Diversidad es para cada uno de nosotros aquello que uno no es: si yo soy blanco, quien es negro, o gitano, o asiático, mes es diverso; si yo soy homosexual, aquel que es heterosexual me es diverso; si yo camino con normalidad, alguien que necesite para desplazarse una silla de ruedas, me es diverso, y así cualquier diferencia física o psíquica que se nos ocurra. Mostrar respeto, hacia las personas diferentes en realidad es lo que toda la vida hemos llamado educación, una palabra de amplio significado, que incluye mostrar empatía en la relación social, y ciertas normas de urbanidad que siempre mejoran el trato con el prójimo.

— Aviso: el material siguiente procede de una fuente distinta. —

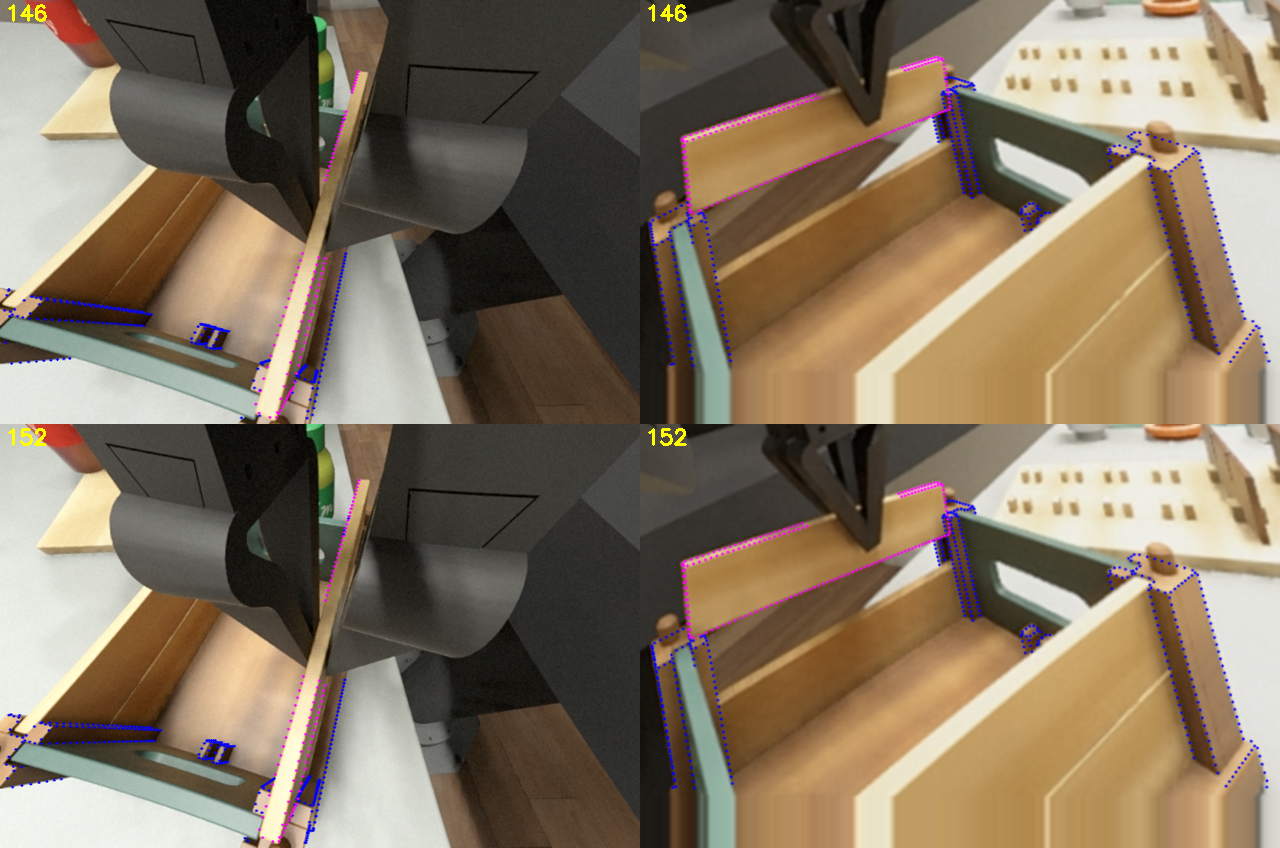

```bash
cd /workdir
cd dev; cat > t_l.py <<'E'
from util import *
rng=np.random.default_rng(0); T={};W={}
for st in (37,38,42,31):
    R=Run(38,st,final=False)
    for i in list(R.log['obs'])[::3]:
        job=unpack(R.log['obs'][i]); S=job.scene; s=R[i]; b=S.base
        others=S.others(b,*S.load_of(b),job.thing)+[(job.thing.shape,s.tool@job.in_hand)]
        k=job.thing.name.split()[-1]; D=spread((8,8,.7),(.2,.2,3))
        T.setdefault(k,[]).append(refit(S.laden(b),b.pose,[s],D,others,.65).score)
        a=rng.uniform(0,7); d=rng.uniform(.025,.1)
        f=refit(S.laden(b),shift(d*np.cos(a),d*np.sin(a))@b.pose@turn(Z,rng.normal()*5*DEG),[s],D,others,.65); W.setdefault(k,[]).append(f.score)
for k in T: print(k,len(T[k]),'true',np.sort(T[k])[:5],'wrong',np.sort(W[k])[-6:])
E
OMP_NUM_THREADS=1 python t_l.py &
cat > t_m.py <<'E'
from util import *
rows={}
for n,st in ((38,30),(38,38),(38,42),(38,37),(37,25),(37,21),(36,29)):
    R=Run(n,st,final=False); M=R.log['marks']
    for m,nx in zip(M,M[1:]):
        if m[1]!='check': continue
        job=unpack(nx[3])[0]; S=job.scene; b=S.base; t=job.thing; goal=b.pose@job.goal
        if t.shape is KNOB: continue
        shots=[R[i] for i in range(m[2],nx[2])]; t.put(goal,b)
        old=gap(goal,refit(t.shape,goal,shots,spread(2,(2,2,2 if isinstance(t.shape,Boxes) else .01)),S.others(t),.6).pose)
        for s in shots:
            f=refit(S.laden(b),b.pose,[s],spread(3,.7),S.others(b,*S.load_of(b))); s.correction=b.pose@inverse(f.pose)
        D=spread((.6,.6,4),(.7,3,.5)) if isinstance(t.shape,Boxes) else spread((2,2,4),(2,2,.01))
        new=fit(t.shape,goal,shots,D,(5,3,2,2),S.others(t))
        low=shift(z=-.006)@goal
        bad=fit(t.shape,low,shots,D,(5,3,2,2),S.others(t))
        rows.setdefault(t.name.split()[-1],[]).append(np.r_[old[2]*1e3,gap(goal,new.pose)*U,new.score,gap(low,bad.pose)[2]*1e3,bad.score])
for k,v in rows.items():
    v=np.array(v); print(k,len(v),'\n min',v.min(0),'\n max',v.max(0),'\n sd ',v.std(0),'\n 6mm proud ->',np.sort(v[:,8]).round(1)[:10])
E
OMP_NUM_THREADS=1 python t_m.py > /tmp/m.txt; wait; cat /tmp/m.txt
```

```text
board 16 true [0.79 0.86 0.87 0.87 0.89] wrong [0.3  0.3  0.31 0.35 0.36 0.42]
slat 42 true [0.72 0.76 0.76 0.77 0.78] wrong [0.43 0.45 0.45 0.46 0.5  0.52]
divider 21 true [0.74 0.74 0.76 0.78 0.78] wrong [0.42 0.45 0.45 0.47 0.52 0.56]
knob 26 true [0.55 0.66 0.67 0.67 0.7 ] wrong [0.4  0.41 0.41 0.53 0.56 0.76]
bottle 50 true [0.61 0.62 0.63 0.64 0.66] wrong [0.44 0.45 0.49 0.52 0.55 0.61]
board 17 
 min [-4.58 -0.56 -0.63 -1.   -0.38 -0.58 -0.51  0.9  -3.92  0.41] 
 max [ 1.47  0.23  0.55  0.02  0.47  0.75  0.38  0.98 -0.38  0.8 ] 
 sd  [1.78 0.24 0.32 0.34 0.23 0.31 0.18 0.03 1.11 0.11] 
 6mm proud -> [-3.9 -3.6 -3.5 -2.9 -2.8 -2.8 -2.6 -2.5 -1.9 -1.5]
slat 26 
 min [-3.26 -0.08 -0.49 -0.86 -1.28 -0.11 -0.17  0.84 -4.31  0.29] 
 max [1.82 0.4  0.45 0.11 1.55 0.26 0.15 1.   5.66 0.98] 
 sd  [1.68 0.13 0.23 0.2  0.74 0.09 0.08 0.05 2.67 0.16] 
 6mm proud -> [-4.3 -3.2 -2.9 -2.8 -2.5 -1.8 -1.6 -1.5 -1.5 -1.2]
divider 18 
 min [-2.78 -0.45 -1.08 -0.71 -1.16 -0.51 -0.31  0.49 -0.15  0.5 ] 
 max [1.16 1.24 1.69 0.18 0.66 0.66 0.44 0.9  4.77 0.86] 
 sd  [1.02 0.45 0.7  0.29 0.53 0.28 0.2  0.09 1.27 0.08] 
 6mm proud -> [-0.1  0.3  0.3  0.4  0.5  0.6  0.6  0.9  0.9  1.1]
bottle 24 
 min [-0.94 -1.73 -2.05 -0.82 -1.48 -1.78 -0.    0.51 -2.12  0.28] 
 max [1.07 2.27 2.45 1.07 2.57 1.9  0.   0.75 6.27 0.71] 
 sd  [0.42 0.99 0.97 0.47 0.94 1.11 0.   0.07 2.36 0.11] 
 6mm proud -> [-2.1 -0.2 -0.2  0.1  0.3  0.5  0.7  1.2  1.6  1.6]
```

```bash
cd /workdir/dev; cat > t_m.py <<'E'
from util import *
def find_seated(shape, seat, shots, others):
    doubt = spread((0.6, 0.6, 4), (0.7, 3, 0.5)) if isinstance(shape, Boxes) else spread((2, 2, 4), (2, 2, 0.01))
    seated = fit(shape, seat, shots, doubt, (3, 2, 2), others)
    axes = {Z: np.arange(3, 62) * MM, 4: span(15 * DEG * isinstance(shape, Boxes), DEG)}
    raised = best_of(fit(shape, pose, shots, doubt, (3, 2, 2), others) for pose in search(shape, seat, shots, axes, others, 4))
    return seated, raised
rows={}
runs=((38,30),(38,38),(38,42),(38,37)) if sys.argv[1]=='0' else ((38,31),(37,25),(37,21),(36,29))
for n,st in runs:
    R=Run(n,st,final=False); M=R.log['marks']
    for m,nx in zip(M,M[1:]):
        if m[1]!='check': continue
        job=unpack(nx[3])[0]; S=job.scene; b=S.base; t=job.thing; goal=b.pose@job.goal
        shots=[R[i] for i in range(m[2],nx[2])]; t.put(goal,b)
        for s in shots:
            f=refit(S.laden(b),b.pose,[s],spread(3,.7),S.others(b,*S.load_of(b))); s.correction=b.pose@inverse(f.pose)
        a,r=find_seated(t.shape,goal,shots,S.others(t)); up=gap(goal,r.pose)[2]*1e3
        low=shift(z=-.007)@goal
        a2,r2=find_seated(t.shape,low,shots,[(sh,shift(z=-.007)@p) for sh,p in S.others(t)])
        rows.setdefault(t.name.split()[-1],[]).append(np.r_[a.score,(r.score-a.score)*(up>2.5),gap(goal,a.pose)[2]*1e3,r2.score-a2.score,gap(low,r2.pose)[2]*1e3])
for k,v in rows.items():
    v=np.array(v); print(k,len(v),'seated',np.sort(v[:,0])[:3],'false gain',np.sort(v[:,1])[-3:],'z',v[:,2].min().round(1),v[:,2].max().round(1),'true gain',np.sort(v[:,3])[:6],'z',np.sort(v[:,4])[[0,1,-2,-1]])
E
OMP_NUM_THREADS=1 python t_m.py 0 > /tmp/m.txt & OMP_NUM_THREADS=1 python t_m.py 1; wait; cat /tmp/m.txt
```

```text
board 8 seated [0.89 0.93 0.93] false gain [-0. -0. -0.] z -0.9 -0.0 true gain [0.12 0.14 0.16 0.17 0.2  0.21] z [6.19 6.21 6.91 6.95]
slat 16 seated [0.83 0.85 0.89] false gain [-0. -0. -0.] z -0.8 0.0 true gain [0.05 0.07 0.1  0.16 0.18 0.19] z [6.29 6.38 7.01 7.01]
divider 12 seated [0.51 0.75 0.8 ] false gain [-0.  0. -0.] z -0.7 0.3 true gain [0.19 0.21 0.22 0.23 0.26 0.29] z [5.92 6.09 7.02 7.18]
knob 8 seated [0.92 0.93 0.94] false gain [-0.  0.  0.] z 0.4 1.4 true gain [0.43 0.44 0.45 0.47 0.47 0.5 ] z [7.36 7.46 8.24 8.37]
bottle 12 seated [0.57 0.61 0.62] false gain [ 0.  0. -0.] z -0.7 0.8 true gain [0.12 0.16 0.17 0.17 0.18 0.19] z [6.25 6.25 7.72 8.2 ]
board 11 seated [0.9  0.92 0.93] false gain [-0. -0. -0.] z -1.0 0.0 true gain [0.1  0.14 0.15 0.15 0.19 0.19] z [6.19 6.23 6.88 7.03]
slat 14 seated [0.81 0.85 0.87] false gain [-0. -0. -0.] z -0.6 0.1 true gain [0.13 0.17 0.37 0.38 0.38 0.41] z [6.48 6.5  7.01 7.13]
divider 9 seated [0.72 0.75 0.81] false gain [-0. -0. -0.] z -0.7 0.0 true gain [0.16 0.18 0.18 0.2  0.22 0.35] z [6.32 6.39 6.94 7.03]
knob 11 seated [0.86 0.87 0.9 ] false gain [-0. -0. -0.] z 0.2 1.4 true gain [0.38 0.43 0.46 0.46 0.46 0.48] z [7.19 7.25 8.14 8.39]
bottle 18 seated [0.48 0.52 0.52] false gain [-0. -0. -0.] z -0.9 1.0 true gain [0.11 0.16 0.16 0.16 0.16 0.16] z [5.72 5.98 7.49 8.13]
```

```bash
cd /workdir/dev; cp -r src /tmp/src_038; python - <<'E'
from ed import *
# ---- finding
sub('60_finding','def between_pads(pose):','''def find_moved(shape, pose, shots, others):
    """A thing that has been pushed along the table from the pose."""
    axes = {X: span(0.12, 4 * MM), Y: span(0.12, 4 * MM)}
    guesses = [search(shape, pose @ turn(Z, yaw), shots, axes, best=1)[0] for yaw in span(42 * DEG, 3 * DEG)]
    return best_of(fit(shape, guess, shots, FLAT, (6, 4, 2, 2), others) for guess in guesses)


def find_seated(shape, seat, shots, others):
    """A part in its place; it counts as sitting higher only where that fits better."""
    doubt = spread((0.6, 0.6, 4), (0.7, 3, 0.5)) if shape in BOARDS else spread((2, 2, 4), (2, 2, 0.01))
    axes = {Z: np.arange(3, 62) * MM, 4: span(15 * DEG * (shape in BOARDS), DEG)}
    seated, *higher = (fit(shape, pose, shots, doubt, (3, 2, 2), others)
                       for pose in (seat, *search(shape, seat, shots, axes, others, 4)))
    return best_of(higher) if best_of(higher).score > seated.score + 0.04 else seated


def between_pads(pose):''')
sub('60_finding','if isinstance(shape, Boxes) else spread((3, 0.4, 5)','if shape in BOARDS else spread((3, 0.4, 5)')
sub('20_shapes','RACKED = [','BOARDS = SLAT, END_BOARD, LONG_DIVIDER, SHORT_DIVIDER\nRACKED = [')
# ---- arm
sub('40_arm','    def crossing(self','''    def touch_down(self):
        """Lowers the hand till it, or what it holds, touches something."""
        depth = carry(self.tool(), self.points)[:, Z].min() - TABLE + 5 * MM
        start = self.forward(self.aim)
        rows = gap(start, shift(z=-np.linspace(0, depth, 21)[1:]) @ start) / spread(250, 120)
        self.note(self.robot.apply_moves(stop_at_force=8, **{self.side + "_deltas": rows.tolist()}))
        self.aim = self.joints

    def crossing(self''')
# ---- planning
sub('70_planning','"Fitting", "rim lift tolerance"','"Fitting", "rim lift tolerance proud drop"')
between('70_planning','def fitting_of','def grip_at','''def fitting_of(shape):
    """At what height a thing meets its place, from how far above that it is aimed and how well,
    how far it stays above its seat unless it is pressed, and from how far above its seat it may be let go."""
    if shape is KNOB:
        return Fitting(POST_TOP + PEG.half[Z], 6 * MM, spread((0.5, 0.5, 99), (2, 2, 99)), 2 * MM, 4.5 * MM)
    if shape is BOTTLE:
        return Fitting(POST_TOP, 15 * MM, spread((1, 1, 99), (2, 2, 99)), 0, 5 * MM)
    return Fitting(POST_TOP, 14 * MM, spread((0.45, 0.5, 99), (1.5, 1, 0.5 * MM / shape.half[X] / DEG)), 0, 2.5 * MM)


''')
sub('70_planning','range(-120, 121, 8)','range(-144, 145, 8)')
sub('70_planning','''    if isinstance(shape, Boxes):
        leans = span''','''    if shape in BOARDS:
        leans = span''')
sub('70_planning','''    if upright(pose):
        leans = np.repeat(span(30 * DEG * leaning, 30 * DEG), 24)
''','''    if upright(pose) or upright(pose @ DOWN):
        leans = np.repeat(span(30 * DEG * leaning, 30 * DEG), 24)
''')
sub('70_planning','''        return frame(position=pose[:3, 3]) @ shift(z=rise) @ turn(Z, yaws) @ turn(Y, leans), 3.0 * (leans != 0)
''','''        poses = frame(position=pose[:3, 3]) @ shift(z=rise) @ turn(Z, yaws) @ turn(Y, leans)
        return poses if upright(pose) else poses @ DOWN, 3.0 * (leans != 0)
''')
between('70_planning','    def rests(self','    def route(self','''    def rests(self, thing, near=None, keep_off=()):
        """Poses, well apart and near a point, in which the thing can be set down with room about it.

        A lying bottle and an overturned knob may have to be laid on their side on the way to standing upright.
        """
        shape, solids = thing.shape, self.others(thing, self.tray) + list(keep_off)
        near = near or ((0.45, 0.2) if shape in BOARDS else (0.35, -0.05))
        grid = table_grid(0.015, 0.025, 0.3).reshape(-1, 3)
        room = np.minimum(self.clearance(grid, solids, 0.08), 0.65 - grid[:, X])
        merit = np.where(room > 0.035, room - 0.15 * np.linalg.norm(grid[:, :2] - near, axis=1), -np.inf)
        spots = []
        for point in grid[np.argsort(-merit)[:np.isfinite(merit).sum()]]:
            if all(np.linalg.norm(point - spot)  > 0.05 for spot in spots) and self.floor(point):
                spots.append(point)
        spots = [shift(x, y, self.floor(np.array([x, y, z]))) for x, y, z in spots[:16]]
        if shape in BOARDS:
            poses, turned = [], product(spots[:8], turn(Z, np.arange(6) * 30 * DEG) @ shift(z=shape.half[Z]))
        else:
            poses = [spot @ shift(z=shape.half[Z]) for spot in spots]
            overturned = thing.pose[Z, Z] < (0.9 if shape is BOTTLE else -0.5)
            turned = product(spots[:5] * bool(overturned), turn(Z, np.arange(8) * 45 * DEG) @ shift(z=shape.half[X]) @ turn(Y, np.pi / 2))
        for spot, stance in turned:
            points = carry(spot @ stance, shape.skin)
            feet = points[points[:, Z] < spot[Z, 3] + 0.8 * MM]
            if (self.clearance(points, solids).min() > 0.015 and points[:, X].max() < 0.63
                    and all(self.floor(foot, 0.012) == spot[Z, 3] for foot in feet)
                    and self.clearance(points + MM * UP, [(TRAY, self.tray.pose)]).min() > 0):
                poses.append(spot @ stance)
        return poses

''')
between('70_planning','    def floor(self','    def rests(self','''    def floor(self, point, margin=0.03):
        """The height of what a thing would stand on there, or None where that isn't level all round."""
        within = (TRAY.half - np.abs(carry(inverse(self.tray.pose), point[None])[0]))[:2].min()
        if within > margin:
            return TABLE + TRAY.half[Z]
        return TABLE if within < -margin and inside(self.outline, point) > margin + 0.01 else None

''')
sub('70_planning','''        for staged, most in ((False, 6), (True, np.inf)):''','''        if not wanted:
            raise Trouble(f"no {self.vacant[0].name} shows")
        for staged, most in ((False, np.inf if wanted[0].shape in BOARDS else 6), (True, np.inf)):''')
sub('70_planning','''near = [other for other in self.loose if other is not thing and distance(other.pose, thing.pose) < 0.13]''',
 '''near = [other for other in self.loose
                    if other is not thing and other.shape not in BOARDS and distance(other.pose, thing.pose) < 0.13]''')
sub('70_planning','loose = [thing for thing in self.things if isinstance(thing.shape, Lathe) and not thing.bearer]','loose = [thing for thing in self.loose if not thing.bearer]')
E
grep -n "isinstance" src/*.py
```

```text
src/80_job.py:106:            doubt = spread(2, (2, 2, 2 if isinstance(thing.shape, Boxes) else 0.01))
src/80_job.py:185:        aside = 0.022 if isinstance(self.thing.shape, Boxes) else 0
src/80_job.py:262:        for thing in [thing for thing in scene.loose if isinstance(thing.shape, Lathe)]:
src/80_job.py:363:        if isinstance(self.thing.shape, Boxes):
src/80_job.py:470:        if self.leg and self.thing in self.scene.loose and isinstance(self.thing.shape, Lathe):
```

Reconozco que, si puedo elegir, prefiero las palabras antiguas para referirme a las “cosas”, aquellas que ofrecen un significado claro, después de haber pasado el filtro de gustos pasajeros. Cuando decimos educación, envidia, maestro, crimen, caridad, sacrificio, … sabemos de qué estamos hablando, sin necesidad de aclaraciones subjetivas. Es lo que ocurre en mi opinión con “respeto a la diversidad”, que si necesita de esas aclaraciones, porque… ¿todo lo diverso es respetable? Para llegar a alguna conclusión bueno será seguir con los ejemplos referidos, y ello, sin necesidad de profundizar demasiado para el propósito que nos ocupa.  

Durante el presente siglo todo hace pensar que la raza humana, o una parte geográfica, política o social de ella, evolucione exponencialmente a través de la manipulación del ADN, hasta lograr un grupo de “super humanos”, que someterán más si cabe, a aquellos otros humanos “no mejorados”. No se trata de meras suposiciones sino de conjeturas científicas ciertas, y aunque el primer propósito público sea sin duda bienintencionado, no podemos obviar los riesgos; como nos advierte Stephen Hawking en su libro póstumo Breves respuestas a las grandes preguntas, “No podemos ver la posibilidad de curar las enfermedades de las neuronas motoras, como mi ELA, sin vislumbrar sus peligros”. Es algo que por otra parte ya intentó en su momento, con gran escándalo mundial, el régimen nazi, y que ahora sin embargo nos parece prometedor. Pues bien, llegado el caso, que llegará, ¿deberemos ser respetuosos hacia una nueva raza clónica, que nos domine y nos sojuzgue, por el hecho de sernos diversa?

Una opción sexual, históricamente practicada es la de la pederastia, la inclinación erótica hacia los niños y el abuso sexual que se comete con ellos, de hecho, la propia palabra viene del griego paiderastía, y de la misma encontramos ejemplos en buena parte de la literatura clásica. Cuando proclamamos el respeto que toda práctica sexual nos merece, ¿hemos reparado en la repugnancia que a las gentes de nuestra cultura nos supone esa conducta?

Las minusvalías son posiblemente las circunstancias ante las que más sensibilidad mostramos todos, sean físicas o psíquicas, tal y como hemos mencionado en el ejemplo. Sin lugar a dudas la psicopatía en una enfermedad de la mente, no tengo claro si de tipo genético o en algunos casos adquirida en el proceso de culturización de la persona, en cualquier caso, una psicopatía puede ser el origen de una conducta criminal naturalmente rechazable, ¿hasta donde ha de llegar el respeto a la diversidad psicológica cuanto estamos en frente de una persona con esta “enfermedad”?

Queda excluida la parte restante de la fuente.